Der „Guardian“ sammelte in den vergangenen Wochen Beweise, die darauf hinweisen, dass Plünderungen Teil des systematischen Verhaltens der russischen Truppen seien. „Diejenigen, die so kämpfen, sind keine reguläre Armee, sondern Pöbel“, kritisierte der liberale russische Politologe Wladimir Pastuchow im „Guardian“. In der russischen Armee sei das eine „Form der zusätzlichen Motivation des Personals“.

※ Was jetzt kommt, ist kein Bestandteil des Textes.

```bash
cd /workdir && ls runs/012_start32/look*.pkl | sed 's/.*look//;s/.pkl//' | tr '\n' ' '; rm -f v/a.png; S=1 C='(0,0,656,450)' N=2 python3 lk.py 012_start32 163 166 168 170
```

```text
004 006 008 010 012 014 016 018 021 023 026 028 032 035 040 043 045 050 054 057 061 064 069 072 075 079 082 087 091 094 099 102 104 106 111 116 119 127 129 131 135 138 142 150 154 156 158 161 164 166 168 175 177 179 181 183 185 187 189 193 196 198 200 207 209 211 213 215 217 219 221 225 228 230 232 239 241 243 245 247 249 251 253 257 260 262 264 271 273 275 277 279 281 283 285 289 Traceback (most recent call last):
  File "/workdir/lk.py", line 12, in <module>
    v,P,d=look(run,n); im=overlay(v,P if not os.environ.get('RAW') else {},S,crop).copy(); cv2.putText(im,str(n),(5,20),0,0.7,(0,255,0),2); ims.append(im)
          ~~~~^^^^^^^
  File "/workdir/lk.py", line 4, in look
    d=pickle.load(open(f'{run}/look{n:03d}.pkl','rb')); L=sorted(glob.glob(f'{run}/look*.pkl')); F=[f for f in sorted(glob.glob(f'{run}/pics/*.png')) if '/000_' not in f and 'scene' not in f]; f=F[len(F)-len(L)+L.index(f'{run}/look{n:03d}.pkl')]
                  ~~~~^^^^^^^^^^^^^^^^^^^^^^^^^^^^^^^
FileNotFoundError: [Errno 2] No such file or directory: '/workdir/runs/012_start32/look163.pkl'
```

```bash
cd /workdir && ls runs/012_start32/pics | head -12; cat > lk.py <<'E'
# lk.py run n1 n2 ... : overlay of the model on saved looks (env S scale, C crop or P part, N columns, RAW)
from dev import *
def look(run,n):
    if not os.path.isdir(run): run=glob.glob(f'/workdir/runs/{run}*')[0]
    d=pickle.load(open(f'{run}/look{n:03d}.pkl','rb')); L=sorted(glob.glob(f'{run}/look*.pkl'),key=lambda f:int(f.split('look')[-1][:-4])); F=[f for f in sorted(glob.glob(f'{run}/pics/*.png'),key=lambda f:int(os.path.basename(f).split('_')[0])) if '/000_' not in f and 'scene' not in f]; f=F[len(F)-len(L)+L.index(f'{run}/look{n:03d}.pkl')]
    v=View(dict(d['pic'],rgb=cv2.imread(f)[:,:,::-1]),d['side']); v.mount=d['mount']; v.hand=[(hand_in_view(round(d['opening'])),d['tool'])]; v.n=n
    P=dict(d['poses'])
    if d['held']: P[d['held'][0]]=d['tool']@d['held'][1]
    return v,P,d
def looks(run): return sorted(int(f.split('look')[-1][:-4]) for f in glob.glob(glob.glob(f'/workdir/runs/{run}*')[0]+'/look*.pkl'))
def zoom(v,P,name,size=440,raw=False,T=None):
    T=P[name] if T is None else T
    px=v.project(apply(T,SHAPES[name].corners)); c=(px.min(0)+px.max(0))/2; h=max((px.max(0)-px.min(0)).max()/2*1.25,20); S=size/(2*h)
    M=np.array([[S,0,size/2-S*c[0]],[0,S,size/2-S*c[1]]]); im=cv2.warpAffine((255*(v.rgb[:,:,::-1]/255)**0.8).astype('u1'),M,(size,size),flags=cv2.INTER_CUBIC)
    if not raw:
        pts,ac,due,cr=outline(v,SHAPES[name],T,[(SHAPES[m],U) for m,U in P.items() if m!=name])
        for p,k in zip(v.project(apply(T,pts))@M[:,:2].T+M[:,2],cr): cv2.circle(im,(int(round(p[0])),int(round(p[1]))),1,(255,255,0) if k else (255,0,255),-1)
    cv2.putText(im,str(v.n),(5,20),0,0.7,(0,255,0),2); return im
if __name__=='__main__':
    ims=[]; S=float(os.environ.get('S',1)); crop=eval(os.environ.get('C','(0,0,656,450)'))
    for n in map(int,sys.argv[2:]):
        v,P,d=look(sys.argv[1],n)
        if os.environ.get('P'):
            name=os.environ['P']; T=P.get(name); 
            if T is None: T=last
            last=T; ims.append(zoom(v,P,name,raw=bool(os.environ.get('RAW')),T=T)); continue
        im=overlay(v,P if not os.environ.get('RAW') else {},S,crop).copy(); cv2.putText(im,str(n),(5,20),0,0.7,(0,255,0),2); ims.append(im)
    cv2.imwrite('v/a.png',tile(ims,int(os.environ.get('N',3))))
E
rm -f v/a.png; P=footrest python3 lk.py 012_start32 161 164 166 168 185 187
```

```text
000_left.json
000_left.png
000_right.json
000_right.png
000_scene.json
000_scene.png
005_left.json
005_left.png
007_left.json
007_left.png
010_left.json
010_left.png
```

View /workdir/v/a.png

Rückkehr in zerstörtes Irpin

In dem Vorort Irpin etwa, der teilweise von russischen Truppen kontrolliert wurde, ist von offenen Cafes und Geschäften keine Rede. An vielen Häusern sind Schäden zu sehen, in den Straßen gibt es zerstörte Panzer und Autos. Noch vor fünf Wochen flüchteten aus dem früher rund 47.000 Einwohner zählenden Ort die Menschen unter Beschuss und über eine improvisierte Brücke. Die Betonbrücke war von ukrainischen Truppen zerstört worden, um den russischen Vormarsch zu verlangsamen.

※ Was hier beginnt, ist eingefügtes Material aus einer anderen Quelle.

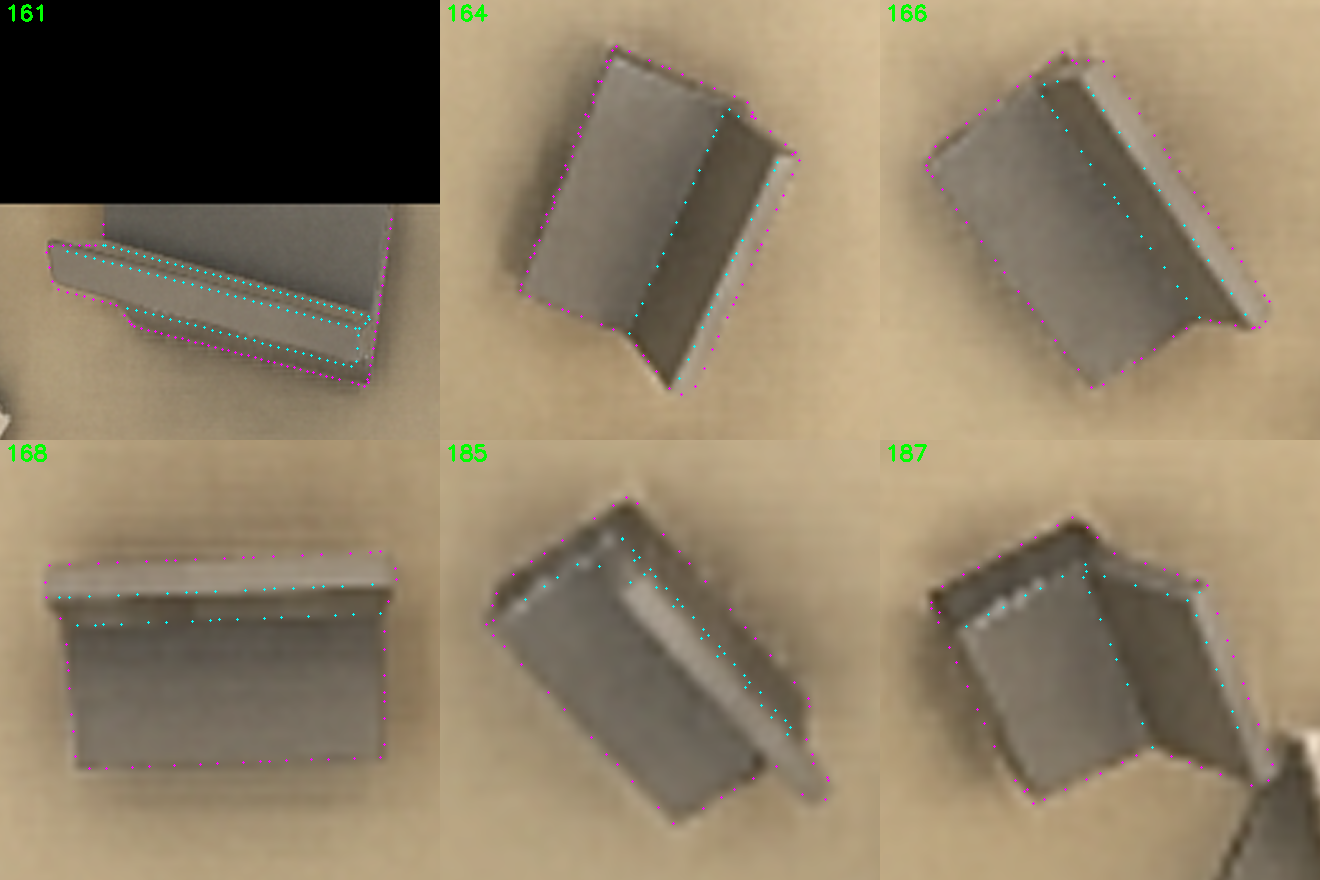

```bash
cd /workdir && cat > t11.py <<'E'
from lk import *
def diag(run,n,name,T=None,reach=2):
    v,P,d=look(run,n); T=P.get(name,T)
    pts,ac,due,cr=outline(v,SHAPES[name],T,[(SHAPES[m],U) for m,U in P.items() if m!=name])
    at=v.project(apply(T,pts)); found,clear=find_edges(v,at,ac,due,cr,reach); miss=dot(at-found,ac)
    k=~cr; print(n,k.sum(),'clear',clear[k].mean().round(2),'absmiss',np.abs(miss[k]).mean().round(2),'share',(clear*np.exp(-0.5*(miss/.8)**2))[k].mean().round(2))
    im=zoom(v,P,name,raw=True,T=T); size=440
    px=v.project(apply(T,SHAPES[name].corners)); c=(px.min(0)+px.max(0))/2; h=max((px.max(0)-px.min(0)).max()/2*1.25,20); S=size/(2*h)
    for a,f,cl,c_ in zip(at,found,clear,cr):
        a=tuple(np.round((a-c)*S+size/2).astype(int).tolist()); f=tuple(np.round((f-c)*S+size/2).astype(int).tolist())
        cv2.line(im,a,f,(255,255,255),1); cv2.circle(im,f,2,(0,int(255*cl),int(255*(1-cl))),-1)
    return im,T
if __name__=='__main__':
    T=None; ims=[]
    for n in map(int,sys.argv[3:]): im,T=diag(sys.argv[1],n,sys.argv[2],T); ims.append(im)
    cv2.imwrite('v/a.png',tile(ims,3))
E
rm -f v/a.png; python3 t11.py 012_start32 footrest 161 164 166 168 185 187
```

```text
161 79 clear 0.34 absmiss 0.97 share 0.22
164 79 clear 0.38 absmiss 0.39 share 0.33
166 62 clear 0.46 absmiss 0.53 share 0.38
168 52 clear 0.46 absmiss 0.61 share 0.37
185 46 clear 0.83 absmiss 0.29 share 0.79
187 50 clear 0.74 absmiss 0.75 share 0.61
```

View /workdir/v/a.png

Beschädigte Autos nahe Irpin
AP/CTK/Maca Vojtech Darvik
Die Straße von Irpin Richtung Kiew ist von auf der Flucht zurückgelassenen Autos gesäumt

In den vergangenen Tagen gab es Autoschlangen: Viele versuchten, über die behelfsmäßige Brücke, die Irpin mit Kiew verbindet, in ihren Heimatort zurückzukehren. Einige begannen mit dem Wiederaufbau und der Reparatur der Schäden in ihren Häusern und Wohnungen. „Ich glaube, dass es ein paar Jahre lang nicht repariert werden kann“, sagte ein Bewohner der Stadt, der nach Irpin zurückgekehrt ist, über die zerstörten Häuser.

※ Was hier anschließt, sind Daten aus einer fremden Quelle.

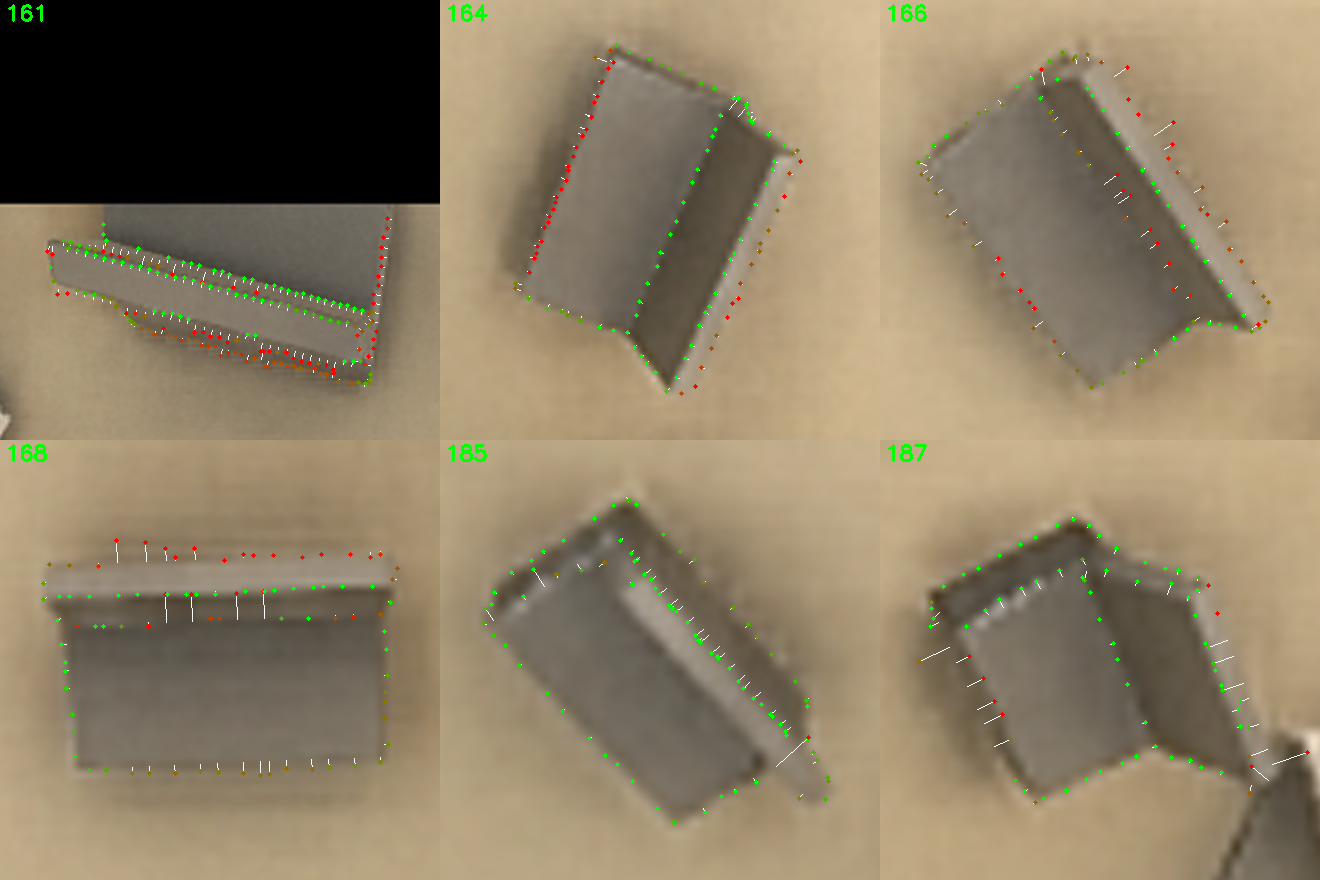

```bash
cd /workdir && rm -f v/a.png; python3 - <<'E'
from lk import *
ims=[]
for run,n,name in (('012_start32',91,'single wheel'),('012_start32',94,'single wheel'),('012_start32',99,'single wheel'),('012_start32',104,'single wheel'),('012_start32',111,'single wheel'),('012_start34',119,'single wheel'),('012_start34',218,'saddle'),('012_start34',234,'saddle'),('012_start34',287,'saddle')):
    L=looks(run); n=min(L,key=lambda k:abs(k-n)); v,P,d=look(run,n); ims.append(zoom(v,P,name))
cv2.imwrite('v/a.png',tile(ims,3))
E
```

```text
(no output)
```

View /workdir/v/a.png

Rückkehr für die Verteidigung

Schon in den ersten Kriegswochen kehrten Zehntausende in die Ukraine zurück, während Millionen flüchteten – allerdings aus anderen Gründen. Diese Rückkehrer wollten sich vor allem am Kampf gegen die russischen Truppen beteiligen und die Ukraine verteidigen – Männer wie Frauen. Andere kamen zurück, um sich um hilfsbedürftige Familienmitglieder zu kümmern. Allein bis Mitte März verzeichnete der polnische Grenzschutz über 194.000 Menschen, die wieder in die Ukraine einreisten.

Der Großteil der Flüchtlinge, die noch im Ausland sind, dürfte nach Einschätzungen von NGOs kürzlich gegenüber ORF.at auf eine Rückkehr hoffen. Die Hoffnung, in die Ukraine zurückkehren zu können, sei groß. Die Männer, die aufgrund der Verpflichtung zu kämpfen meist in der Ukraine geblieben sind, seien ein wesentlicher Faktor, was den Wunsch nach Rückkehr betrifft, sagte auch Migrationsforscherin Judith Kohlenberger im ORF.at-Interview.